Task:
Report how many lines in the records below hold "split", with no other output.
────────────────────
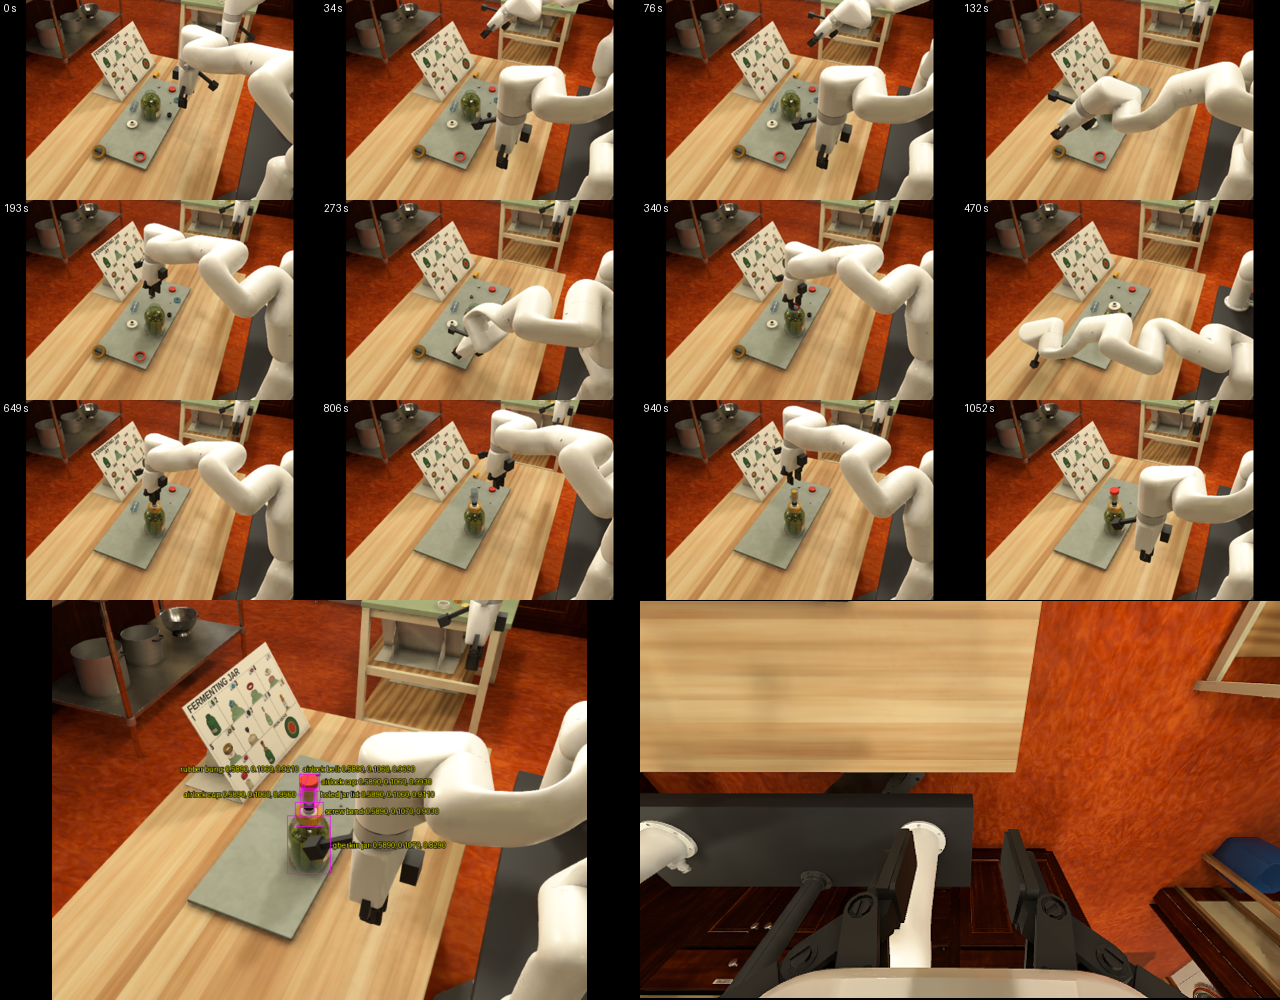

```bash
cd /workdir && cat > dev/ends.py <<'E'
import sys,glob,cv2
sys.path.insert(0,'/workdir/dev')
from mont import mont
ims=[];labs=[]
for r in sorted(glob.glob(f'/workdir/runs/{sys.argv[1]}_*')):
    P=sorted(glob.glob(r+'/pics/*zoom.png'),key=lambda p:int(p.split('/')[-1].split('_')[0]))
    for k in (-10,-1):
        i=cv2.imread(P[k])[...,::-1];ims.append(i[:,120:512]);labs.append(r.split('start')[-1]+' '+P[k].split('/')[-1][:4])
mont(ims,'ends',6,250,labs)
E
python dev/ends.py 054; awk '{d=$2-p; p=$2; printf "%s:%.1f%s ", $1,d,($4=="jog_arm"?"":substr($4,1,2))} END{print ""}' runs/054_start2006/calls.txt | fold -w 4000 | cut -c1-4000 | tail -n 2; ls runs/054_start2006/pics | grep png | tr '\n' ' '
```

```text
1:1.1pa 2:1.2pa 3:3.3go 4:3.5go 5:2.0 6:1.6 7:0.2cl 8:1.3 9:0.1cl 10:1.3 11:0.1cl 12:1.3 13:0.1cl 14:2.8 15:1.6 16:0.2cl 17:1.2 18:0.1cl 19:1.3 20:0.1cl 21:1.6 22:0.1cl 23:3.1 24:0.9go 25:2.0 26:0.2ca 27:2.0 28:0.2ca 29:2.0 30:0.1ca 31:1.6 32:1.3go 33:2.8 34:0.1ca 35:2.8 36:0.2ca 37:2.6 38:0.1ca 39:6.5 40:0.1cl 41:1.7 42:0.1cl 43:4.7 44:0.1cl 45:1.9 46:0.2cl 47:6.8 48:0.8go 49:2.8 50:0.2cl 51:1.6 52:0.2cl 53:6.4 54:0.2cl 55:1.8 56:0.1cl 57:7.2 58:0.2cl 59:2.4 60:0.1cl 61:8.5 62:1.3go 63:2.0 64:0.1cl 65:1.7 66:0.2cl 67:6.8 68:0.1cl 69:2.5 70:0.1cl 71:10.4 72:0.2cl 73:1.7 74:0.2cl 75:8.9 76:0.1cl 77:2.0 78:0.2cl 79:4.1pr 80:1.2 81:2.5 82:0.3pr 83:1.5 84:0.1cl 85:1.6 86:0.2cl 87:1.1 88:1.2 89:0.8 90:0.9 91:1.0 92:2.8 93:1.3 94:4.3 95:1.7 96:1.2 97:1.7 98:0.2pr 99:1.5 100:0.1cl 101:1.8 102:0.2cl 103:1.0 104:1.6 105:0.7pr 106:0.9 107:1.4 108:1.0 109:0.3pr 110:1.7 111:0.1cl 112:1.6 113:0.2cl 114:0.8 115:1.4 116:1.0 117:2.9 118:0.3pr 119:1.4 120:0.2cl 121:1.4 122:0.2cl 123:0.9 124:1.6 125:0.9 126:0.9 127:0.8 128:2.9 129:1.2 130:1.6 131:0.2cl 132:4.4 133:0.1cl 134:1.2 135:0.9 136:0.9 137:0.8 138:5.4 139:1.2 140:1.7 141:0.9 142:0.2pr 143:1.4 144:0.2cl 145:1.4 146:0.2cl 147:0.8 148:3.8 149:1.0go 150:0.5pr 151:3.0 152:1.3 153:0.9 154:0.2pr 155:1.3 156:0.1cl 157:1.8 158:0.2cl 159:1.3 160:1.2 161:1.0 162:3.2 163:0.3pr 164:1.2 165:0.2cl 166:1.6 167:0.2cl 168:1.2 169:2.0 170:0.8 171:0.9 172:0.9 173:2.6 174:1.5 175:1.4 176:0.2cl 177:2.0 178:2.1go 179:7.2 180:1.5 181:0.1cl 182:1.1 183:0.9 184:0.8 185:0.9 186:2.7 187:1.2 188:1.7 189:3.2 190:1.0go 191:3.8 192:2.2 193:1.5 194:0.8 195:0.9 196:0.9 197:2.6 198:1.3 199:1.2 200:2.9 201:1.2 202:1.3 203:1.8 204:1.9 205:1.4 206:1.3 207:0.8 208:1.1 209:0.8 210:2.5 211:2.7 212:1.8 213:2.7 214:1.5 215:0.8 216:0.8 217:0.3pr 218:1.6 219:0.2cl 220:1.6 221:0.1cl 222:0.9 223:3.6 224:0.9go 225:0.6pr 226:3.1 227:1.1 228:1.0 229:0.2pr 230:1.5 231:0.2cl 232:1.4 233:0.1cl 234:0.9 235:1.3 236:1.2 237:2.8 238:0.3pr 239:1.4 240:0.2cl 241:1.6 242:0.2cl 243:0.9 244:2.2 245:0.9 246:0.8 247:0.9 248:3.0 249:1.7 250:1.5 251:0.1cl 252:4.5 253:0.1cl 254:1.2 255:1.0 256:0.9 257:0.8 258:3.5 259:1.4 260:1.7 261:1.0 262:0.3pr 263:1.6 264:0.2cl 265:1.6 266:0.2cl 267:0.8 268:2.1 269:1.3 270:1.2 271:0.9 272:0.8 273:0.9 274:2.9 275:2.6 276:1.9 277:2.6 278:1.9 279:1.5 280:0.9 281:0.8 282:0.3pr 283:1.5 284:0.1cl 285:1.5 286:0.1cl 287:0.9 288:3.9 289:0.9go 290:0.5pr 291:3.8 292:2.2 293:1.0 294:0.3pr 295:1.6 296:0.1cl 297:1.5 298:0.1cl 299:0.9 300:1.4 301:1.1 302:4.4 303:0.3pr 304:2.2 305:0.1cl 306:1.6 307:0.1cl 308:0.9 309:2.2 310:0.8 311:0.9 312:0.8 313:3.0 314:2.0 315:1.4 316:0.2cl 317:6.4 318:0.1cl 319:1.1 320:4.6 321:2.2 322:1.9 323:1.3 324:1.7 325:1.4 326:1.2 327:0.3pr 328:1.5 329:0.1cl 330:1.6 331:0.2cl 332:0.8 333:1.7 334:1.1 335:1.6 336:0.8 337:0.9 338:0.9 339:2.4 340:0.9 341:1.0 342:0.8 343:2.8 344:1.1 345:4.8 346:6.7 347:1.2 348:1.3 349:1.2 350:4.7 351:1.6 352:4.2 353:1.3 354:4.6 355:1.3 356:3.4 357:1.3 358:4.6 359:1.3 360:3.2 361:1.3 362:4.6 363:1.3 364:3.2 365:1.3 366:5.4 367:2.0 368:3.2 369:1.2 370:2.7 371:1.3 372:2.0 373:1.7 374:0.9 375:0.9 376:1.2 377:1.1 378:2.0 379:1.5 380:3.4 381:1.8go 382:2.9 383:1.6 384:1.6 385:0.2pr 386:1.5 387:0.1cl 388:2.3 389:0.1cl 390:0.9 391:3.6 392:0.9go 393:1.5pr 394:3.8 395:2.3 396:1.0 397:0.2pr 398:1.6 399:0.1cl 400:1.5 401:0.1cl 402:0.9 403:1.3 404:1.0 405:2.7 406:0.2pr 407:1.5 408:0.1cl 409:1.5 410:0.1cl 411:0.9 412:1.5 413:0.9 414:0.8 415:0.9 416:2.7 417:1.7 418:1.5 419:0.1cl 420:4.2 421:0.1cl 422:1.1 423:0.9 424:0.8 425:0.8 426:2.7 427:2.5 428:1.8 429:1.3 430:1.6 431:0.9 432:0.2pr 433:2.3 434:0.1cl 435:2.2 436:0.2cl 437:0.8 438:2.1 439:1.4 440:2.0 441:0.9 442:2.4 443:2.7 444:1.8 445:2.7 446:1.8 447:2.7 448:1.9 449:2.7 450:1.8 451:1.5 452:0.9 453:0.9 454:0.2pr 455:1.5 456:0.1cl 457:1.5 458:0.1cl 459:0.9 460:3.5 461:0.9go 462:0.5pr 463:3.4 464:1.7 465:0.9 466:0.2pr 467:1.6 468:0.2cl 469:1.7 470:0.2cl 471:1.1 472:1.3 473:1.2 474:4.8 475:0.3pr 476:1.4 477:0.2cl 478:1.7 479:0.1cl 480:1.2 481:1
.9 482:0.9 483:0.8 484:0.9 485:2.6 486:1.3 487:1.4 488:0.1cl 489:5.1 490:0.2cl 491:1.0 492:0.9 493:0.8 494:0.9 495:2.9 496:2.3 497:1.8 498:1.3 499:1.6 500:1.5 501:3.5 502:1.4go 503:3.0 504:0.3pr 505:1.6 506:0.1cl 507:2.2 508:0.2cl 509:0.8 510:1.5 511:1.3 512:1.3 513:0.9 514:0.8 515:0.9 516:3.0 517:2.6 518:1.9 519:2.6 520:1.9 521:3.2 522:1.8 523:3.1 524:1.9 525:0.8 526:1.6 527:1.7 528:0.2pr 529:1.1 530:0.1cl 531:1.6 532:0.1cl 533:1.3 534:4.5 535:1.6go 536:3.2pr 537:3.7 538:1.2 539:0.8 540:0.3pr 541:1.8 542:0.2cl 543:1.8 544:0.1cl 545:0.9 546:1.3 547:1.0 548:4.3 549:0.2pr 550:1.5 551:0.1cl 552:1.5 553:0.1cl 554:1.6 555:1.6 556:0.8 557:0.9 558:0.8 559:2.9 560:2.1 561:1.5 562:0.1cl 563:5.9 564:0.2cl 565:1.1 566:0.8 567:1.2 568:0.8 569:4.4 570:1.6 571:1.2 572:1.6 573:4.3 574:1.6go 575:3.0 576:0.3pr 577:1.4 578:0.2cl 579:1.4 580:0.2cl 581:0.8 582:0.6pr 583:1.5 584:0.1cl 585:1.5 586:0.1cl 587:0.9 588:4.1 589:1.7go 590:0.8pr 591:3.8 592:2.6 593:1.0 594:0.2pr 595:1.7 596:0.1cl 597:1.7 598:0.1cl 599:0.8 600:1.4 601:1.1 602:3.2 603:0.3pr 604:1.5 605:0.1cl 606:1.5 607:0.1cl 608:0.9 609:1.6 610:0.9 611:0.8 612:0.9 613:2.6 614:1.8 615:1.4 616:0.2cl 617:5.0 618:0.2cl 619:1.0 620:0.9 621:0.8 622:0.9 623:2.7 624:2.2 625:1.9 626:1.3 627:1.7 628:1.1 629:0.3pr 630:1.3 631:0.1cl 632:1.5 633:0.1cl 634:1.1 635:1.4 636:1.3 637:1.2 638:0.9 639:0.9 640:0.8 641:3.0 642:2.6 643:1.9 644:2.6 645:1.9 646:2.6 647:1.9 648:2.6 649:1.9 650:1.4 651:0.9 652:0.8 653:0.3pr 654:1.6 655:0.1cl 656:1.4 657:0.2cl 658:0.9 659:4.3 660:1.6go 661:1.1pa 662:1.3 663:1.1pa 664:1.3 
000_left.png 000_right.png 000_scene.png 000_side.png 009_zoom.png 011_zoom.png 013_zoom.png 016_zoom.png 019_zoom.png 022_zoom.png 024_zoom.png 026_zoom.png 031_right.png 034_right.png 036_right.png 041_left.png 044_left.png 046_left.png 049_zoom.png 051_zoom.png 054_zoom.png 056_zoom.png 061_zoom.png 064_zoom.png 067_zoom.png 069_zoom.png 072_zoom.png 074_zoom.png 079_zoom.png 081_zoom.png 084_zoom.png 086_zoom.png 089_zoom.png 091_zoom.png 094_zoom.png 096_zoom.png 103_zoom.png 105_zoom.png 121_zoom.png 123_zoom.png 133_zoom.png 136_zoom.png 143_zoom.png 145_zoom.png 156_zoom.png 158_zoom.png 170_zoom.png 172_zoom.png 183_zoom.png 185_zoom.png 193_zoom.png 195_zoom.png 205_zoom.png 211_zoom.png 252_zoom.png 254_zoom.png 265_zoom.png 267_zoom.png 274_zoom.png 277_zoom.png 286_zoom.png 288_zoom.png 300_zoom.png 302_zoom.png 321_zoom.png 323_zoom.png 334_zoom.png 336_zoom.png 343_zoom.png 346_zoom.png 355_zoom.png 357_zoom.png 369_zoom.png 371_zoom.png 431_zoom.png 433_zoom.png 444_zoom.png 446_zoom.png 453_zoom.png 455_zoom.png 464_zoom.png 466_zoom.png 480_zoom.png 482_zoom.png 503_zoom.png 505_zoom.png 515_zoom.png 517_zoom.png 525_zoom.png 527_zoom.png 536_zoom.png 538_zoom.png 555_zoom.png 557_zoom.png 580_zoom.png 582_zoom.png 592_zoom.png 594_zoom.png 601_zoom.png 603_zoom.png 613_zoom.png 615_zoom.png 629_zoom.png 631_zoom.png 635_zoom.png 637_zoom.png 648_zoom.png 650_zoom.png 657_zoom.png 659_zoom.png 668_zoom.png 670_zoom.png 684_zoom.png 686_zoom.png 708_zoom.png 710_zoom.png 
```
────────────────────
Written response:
2